Hm, actually I think that ends up not doing everything I want. DigestExt::Hash ends up not implementing serde::Deserialize<’_> and I don’t know how to add that constraint to the DigestExt specification. If it were possible to specify how Hash would look for all impls of DigestExt I think that could work better. Unless this is also possible (I would really like to avoid adding a lifetime parameter to DigestExt everywhere though)?

Try to enable serde feature for generic-array crate. But are you sure you don’t want to use hex representation of the hash value? If I am not mistaken using serde you’ll serialize Hash into array representation, i.e. you’ll get “[255, 0, 255]” and not “ff00ff”.

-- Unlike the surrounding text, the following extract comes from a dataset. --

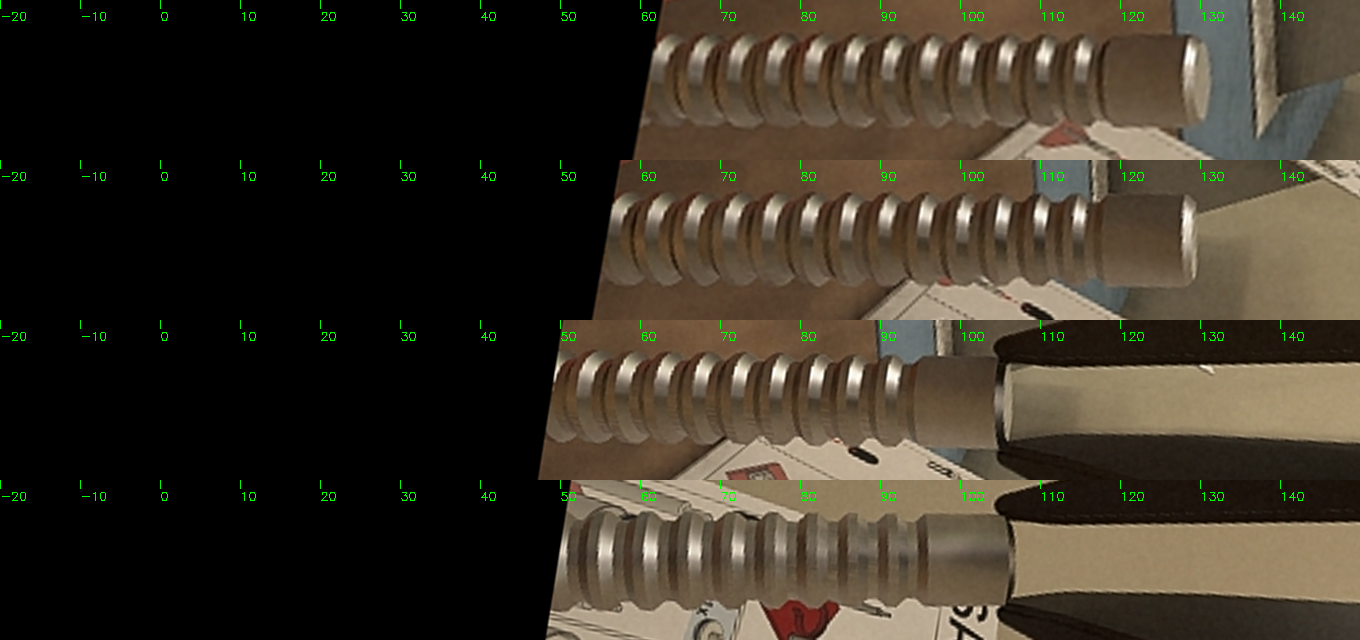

I have that feature already enabled, it isn’t what I was getting at. By having Hash as a type alias I know it impls Deserialize<'de>. Basically what I want is an associated type alias I think, where such impls would be clear (Digest::Hash would impl Deserialize<'de> because GenericArray has such an impl). Specifying the same with trait bounds becomes very cumbersome because you need to add a lifetime onto Digest itself for the constraints that have an explicit lifetime. Hash or GenericArray do not suffer this fate at all because the lifetimes can be “hidden” in the impls for those traits, but they would appear in the constraint as far as I understand it

Yeah, I think you need associated type constructors here to hang the lifetime parameter on the associated type rather than the trait itself.

That still wouldn’t be the ideal solution I think. What I would like is more like an “associated type alias” that is fixed for all implementations (but can make use of generics for its definition)

I guess this is because rust used the same syntax for both “type alias” and “associated type”.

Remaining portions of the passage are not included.